Learn to Draw: A Comprehensive Introduction to Drawing Foundations & Style
Mimi Chao · Owner & Illustrator | Mimochai
A former-lawyer illustrator distills years of study into one structured foundations course, though its pacing rewards patience over quick wins.
This is a genuine foundations course, not a paint-along. Mimi Chao, an illustrator who has worked with Disney, Adobe and Samsung, structures 262 minutes around five pillars: lines and shapes, value and form, color and light, portraits, and depth and composition. Each section follows the same arc: a short concept lesson, a hands-on exercise, and a return to one running class project (an illustrated "Drawing Explorer" scene) that accumulates every new skill. That single-project spine is the course's smartest structural choice. Instead of scattered one-off exercises, students watch the same drawing gain shading, then color, then a portrait, then perspective, so the payoff for slogging through basics is visible and cumulative.
What actually gets taught
The opening section on lines and shapes teaches observational drawing by decomposition: looking at a reference photo (billy balls in a vase, later a seated figure) and mentally breaking it into circles, cylinders, triangles and trapezoids before a single line is drawn. This shape-first way of seeing is reinforced through basic solid-form drills (turning a circle into a sphere, a square into a cube) that recur constantly in later sections.
Value and form is the course's strongest stretch. Chao introduces grayscale value studies capped at 3 to 5 groupings, the practice of squinting to spot value patterns, and a "major key / minor key" model (borrowed from teacher Bill Perkins) for describing how much of an image is light versus dark, and how much contrast runs between those values. This gives students a vocabulary for mood and composition that most beginner classes skip entirely.

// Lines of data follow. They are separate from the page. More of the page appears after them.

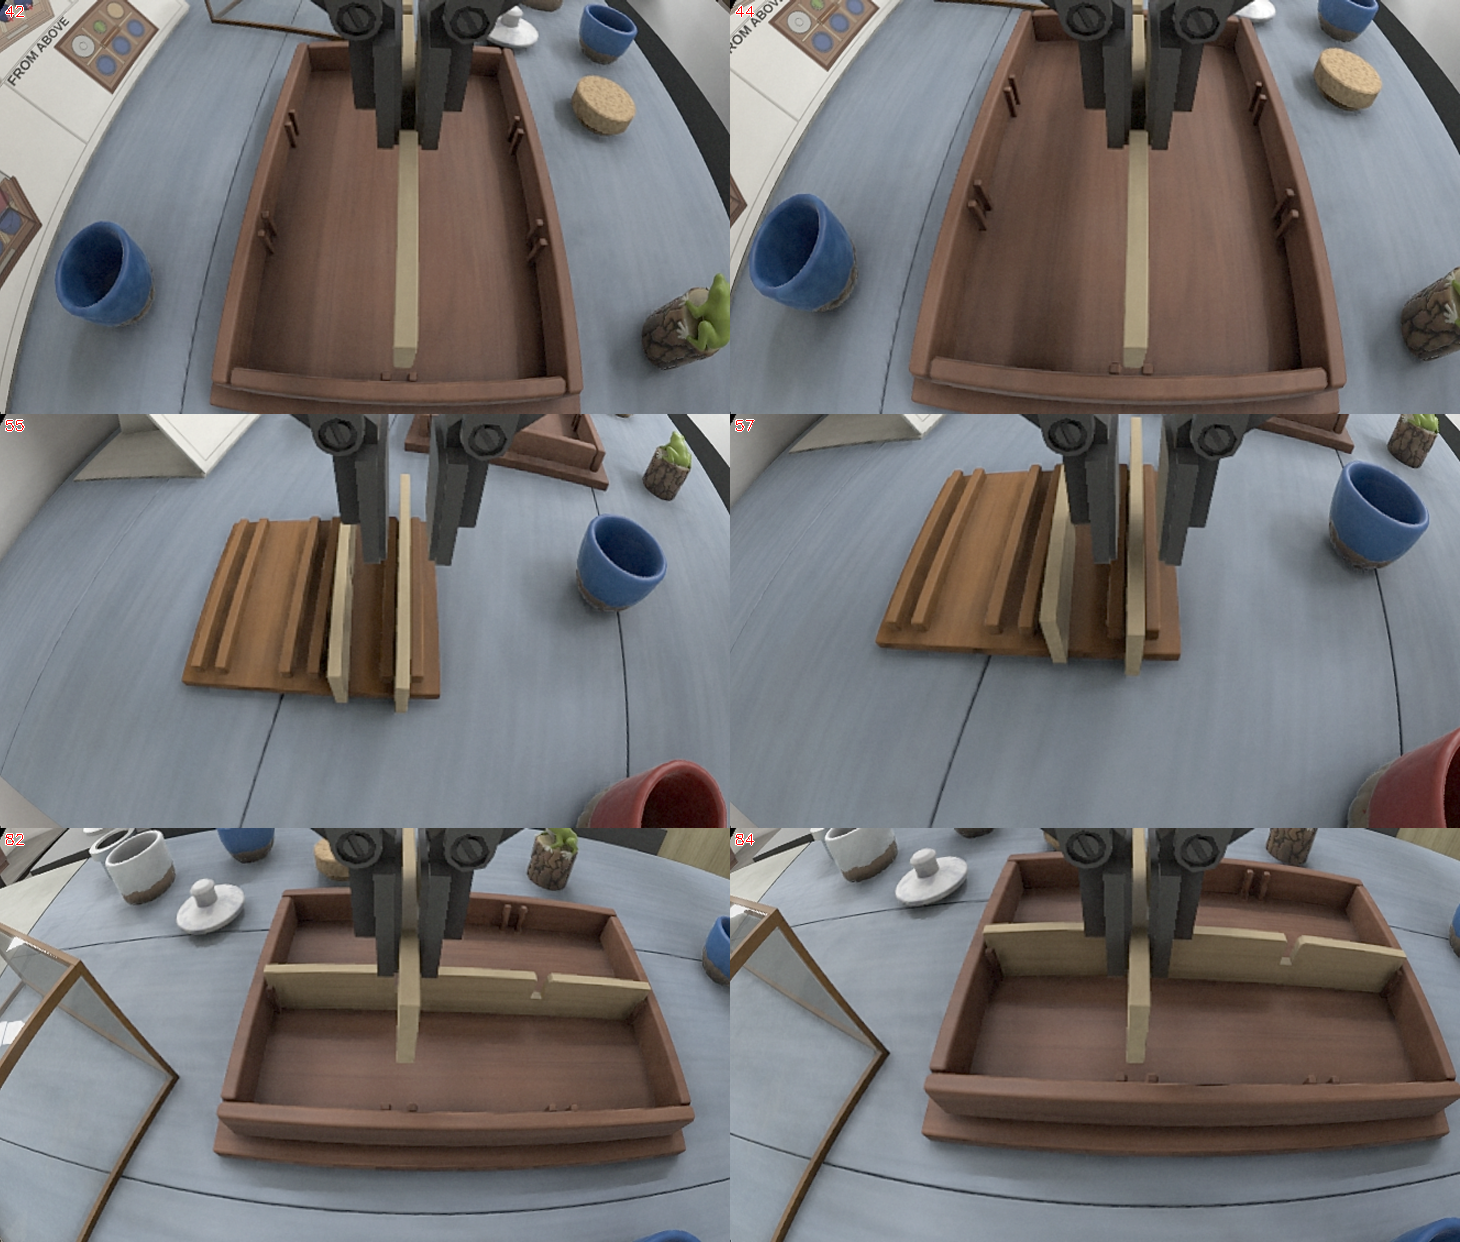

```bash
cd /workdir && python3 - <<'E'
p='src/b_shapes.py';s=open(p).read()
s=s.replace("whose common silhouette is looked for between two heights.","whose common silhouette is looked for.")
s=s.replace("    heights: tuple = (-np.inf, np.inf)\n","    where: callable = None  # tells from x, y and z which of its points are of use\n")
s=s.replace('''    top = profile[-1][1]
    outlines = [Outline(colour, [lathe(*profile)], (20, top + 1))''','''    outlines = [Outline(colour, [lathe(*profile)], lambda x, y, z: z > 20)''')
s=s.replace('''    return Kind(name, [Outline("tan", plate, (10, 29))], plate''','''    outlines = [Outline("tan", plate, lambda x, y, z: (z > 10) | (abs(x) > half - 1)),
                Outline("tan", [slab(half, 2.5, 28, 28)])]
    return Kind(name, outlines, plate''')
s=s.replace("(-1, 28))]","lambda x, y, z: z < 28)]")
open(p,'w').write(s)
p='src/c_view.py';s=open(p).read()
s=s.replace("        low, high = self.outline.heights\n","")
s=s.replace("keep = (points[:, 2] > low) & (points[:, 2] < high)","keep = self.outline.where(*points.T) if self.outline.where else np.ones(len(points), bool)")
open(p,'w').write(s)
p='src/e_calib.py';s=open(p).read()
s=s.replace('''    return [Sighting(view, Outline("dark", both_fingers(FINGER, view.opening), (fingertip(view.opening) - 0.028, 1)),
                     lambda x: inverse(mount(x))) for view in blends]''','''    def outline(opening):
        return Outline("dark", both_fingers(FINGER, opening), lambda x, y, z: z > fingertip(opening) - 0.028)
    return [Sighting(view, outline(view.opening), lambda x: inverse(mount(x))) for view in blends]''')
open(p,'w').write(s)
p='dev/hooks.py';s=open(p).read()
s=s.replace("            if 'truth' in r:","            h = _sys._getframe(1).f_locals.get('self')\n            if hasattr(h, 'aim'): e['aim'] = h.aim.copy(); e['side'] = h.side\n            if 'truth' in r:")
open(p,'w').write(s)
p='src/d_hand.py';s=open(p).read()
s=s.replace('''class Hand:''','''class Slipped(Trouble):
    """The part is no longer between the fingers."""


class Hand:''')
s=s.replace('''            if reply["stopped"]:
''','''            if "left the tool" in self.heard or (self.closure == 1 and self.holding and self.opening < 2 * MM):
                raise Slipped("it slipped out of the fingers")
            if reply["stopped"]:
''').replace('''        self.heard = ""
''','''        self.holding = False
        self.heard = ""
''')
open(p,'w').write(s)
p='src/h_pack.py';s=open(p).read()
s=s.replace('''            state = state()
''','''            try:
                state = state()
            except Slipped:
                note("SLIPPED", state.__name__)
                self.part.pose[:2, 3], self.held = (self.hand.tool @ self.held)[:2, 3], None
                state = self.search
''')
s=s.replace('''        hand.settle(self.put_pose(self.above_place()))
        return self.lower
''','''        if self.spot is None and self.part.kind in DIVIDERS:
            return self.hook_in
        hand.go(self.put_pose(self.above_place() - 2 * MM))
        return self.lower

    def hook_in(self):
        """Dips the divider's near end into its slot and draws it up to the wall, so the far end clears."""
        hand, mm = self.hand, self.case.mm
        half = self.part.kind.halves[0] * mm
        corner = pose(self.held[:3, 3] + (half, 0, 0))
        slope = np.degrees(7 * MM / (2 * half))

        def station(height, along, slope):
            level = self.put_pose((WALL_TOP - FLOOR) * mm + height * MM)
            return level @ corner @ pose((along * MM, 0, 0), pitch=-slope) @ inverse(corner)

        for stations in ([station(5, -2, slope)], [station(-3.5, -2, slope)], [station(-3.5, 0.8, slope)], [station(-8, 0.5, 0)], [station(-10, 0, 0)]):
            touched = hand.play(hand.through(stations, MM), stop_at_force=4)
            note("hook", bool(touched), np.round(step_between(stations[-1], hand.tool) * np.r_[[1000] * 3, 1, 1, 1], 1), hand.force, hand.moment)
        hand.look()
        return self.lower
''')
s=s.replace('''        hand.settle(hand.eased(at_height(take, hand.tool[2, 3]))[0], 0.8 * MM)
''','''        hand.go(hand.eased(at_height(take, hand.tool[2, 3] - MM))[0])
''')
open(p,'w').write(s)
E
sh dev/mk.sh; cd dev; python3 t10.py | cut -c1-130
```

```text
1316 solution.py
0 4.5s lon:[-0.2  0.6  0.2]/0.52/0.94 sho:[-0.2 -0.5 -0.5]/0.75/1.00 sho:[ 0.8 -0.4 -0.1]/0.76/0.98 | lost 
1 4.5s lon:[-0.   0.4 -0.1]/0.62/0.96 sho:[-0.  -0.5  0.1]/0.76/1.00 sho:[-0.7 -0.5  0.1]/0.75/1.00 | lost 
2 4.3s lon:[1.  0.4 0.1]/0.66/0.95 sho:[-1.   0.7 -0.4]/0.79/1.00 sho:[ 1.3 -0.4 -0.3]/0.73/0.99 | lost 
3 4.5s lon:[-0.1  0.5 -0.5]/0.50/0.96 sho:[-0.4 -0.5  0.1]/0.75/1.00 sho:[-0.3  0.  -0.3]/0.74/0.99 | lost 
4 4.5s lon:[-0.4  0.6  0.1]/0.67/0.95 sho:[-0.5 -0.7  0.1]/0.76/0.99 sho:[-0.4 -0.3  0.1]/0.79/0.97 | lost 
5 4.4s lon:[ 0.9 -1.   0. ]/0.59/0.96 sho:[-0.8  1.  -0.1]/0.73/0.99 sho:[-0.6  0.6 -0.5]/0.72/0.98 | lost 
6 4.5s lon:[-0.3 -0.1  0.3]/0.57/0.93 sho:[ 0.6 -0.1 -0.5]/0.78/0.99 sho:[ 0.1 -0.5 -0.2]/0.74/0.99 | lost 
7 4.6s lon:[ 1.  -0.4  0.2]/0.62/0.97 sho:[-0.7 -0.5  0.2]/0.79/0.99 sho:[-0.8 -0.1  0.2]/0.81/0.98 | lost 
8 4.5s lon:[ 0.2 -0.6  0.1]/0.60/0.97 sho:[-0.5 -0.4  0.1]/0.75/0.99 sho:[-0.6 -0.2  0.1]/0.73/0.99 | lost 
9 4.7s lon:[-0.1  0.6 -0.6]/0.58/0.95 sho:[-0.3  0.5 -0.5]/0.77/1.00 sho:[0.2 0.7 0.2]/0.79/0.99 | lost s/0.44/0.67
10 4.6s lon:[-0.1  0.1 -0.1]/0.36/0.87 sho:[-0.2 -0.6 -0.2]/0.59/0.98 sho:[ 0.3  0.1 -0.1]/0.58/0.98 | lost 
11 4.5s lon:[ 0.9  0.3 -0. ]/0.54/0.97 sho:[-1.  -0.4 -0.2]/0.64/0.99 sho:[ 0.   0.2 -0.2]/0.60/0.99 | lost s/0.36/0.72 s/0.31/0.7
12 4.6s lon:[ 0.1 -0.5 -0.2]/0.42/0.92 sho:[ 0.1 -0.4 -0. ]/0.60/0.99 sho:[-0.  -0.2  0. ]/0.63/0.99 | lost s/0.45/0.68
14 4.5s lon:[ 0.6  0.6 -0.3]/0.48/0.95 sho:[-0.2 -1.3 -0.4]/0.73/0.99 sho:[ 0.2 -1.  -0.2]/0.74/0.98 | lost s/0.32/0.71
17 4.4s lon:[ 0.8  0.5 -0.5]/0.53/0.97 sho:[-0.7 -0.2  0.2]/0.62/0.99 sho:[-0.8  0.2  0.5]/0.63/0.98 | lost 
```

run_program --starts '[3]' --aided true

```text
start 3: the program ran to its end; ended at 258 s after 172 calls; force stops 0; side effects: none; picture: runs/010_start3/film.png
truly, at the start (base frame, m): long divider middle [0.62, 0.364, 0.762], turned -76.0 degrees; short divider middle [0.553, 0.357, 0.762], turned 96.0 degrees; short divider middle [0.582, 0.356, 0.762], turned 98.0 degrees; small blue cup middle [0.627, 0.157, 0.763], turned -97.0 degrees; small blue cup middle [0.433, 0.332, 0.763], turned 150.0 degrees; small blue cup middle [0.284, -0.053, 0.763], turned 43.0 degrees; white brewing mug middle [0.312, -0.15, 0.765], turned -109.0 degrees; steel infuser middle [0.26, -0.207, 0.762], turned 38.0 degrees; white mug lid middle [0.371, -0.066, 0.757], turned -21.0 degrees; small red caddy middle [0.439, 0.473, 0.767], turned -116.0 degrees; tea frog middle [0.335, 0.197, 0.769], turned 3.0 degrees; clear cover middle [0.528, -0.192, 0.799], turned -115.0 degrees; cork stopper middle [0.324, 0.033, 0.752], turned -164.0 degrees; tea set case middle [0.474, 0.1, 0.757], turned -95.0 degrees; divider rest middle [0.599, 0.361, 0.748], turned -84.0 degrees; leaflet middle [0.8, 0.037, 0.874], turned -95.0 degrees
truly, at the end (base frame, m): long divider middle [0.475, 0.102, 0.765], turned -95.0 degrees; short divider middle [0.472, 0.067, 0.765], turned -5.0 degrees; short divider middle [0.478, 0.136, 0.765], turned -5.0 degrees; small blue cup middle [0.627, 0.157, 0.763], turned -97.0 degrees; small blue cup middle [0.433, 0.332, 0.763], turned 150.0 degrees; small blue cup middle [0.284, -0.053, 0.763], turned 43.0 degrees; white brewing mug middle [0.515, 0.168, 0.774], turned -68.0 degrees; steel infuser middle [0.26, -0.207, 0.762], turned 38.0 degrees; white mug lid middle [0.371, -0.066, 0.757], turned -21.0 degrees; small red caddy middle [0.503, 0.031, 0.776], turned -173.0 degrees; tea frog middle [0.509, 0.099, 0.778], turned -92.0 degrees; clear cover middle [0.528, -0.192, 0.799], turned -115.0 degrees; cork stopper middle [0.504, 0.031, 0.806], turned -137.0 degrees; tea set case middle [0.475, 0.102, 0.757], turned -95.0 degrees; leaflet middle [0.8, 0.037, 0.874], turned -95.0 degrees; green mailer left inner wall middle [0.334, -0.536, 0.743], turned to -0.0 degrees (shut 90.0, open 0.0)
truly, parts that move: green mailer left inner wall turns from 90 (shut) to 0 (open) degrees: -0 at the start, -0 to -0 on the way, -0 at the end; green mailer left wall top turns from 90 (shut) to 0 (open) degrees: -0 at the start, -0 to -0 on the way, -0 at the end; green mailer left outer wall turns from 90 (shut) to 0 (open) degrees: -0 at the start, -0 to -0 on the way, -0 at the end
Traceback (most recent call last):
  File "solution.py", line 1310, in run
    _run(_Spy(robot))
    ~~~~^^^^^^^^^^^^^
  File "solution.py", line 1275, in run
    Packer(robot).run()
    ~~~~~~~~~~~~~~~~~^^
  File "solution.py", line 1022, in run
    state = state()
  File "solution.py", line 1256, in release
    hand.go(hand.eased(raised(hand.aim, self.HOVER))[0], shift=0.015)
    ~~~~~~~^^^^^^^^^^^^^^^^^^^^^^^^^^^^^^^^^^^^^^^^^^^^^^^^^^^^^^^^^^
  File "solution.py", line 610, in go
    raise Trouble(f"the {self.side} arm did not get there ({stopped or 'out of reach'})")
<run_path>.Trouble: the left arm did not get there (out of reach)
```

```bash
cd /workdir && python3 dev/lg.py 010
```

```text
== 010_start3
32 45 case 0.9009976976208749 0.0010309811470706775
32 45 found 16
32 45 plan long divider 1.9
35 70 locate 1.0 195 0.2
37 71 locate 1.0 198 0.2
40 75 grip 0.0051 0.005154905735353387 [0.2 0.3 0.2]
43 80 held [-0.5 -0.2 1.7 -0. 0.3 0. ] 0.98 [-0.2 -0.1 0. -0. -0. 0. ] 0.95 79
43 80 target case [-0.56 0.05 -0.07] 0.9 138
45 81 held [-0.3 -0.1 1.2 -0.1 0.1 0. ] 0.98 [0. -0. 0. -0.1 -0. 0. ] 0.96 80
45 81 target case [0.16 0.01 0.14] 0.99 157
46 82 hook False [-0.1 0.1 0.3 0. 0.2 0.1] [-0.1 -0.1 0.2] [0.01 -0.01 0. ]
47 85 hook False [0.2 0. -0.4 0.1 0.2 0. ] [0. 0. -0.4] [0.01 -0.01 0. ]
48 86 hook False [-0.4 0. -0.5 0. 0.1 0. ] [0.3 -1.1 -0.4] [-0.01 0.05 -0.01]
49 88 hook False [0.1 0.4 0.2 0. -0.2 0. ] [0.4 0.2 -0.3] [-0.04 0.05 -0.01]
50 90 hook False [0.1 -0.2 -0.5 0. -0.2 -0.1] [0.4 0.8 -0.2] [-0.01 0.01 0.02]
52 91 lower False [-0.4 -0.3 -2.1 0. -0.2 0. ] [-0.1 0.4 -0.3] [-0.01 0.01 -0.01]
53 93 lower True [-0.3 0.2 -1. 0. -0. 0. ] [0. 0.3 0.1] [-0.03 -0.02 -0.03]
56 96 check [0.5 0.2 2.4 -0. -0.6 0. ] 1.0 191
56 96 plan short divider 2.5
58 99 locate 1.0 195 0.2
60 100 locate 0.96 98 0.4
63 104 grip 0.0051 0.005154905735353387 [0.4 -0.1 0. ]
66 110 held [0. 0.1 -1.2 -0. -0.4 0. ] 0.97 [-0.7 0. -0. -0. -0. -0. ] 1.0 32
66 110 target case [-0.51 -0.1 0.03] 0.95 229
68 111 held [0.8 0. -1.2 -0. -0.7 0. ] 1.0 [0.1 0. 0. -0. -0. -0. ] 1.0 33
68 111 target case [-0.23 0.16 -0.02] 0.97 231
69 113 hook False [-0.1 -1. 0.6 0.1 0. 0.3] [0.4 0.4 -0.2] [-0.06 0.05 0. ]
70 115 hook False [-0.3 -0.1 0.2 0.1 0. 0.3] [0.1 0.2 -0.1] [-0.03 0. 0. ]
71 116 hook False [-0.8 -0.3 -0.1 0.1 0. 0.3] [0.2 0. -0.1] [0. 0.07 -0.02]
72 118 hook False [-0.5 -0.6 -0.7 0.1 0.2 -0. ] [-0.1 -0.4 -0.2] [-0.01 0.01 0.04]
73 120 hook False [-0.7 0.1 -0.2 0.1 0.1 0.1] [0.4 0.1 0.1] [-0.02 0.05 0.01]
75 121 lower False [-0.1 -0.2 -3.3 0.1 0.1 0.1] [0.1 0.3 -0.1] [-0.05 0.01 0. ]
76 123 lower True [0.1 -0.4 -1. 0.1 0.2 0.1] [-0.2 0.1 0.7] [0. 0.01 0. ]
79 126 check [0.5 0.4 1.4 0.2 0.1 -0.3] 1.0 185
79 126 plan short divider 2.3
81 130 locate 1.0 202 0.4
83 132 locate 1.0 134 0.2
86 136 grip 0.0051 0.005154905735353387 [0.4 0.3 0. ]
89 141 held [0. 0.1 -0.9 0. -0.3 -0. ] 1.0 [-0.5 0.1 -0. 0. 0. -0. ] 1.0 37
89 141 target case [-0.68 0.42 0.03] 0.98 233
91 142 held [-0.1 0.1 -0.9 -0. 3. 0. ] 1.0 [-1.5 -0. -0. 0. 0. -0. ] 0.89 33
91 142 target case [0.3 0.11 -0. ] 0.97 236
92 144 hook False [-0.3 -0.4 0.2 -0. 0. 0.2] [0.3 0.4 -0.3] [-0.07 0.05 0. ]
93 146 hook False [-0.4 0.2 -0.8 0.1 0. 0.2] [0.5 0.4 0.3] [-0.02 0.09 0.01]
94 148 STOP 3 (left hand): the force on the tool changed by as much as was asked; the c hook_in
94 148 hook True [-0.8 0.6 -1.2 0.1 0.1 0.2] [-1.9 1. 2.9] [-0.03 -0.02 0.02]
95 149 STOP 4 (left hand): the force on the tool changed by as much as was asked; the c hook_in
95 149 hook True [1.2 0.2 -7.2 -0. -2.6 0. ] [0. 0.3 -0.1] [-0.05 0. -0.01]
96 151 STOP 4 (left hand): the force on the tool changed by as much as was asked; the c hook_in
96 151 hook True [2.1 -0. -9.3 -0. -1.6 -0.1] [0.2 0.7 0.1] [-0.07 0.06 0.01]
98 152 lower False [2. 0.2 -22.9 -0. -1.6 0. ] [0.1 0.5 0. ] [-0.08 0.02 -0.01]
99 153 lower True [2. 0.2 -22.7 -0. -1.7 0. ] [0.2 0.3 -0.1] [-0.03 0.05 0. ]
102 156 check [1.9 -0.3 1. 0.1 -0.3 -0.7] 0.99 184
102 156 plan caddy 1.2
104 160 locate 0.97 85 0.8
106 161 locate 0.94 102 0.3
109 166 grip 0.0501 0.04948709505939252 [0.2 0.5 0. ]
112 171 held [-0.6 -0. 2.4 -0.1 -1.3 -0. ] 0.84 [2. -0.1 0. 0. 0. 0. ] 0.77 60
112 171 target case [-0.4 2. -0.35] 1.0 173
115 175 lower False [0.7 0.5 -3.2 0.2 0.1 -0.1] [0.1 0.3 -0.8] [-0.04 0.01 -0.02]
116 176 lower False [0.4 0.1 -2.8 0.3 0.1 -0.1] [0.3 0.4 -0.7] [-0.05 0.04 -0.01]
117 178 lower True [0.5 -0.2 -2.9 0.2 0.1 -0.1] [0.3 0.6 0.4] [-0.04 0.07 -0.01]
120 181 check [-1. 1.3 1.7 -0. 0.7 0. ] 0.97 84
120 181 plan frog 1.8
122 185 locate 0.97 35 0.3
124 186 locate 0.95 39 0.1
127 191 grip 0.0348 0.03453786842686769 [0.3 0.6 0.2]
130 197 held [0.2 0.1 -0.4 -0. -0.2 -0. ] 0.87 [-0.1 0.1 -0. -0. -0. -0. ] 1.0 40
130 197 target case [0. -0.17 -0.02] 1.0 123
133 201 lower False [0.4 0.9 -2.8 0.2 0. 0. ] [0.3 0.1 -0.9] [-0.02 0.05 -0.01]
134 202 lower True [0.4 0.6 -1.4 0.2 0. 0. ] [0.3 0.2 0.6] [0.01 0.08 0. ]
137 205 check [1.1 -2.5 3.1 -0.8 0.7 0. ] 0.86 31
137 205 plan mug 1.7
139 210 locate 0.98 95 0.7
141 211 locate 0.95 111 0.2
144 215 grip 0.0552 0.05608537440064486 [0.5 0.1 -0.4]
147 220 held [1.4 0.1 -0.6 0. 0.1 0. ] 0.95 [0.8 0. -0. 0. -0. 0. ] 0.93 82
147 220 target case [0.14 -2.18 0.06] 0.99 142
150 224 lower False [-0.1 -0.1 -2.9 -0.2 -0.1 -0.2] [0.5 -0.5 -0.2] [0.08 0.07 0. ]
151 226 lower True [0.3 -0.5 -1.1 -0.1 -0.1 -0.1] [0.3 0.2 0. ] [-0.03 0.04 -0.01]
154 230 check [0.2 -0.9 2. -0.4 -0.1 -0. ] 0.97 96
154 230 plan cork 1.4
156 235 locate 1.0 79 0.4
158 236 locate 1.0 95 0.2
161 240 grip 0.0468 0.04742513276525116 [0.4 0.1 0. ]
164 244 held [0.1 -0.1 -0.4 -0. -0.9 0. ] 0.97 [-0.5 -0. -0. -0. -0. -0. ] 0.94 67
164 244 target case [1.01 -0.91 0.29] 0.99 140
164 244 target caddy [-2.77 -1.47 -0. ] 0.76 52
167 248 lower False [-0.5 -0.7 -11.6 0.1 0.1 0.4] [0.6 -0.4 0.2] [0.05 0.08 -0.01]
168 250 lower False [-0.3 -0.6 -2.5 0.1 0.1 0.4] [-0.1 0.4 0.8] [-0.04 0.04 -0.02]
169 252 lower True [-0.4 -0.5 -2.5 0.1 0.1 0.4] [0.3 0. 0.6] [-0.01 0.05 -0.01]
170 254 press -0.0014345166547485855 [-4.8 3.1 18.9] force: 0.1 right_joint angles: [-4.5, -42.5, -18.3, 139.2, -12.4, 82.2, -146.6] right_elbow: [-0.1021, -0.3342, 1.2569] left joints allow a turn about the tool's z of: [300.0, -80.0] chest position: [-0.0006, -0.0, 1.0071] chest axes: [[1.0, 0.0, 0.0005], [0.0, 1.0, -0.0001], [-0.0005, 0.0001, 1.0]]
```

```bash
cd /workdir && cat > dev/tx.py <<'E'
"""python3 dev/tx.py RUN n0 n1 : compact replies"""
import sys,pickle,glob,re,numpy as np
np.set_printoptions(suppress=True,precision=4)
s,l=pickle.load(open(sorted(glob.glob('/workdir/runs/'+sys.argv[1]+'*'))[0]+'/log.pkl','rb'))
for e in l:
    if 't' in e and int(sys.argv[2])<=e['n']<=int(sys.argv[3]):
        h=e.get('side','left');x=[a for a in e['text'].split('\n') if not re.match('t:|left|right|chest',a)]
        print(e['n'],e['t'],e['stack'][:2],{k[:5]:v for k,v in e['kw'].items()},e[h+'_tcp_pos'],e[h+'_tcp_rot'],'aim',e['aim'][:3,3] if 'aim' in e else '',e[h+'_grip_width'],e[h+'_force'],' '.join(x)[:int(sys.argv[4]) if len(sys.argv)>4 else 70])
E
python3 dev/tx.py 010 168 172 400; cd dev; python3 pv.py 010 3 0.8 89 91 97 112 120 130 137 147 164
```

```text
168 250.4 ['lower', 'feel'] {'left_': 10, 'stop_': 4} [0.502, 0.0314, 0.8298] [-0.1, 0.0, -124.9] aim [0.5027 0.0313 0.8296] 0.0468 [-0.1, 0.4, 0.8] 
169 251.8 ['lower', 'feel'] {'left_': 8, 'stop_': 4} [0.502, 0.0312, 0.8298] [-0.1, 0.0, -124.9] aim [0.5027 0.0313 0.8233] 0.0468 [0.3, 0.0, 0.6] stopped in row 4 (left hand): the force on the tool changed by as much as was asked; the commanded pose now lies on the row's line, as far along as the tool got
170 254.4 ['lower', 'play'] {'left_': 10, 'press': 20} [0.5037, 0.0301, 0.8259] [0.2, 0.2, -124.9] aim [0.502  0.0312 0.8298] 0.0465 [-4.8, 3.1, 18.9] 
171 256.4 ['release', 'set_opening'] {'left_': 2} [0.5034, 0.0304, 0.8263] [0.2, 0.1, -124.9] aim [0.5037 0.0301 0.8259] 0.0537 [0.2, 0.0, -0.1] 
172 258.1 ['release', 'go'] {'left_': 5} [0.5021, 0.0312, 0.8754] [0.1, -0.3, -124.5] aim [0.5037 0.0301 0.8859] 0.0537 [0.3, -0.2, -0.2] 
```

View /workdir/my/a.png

Color and light builds on that foundation rather than replacing it. A full "color garden" painting exercise walks through mixing every hue on the wheel from a base green, observing how white, black, and complements shift a color's temperature and saturation. The portrait section simplifies facial construction into landmark measurements and proportion checks rather than full realism, matching Chao's own flat, graphic illustration style. The final depth and composition section covers planar perspective, foreground-to-background layering, and classic tools like rule of thirds and groupings of three, closing with a full run-through of ideating an original composition from scratch.
Where it succeeds and where it drags
The course delivers exactly what it promises: a map connecting technical fundamentals to a recognizable, stylized illustration practice, rather than training students toward photorealism they may never want. The mindfulness framing around inner criticism and creative fear, woven in early, is a genuinely useful addition for beginners prone to giving up. The workbook (30-plus pages of summaries and exercises) extends the value past the video runtime.
The tradeoff is pacing. At over four hours across 31 lessons, with long unscripted demo segments, this rewards students willing to work through drills that feel repetitive by design (pages of straight lines, ellipses, and basic solids). Anyone hoping for quick, satisfying finished pieces early on will find the early lessons dry, exactly the risk Chao names in her own introduction. It is best suited to someone who already holds a pencil comfortably and wants a genuine structural upgrade, not a first-ever drawing experience.
The standout
The major/minor key framework for planning value (proportion of light-to-dark plus overall contrast) gives students a repeatable way to control mood before a single color is chosen.
What you will learn
- How to break any reference image down into basic shapes (circles, cylinders, triangles) before drawing it
- How to build a grayscale value study using only 3-5 grouped values to read light and form
- How to render 3D form (sphere, cube, cone, cylinder) from flat shapes using shading logic
- How to mix and organize a color palette by hue, then apply it with a value-first structure
- How to construct a simplified portrait using facial landmark measurements and proportion checks
- How to compose a scene using planar perspective, foreground/middle/background depth, and rule-of-thirds groupings
Best for: Beginner to intermediate artists who already sketch a little but want a genuine foundations grounding before developing a personal style.
Skip it if: Absolute beginners wanting fast, satisfying finished drawings in the first sitting, or advanced artists who already have solid observational and value fundamentals.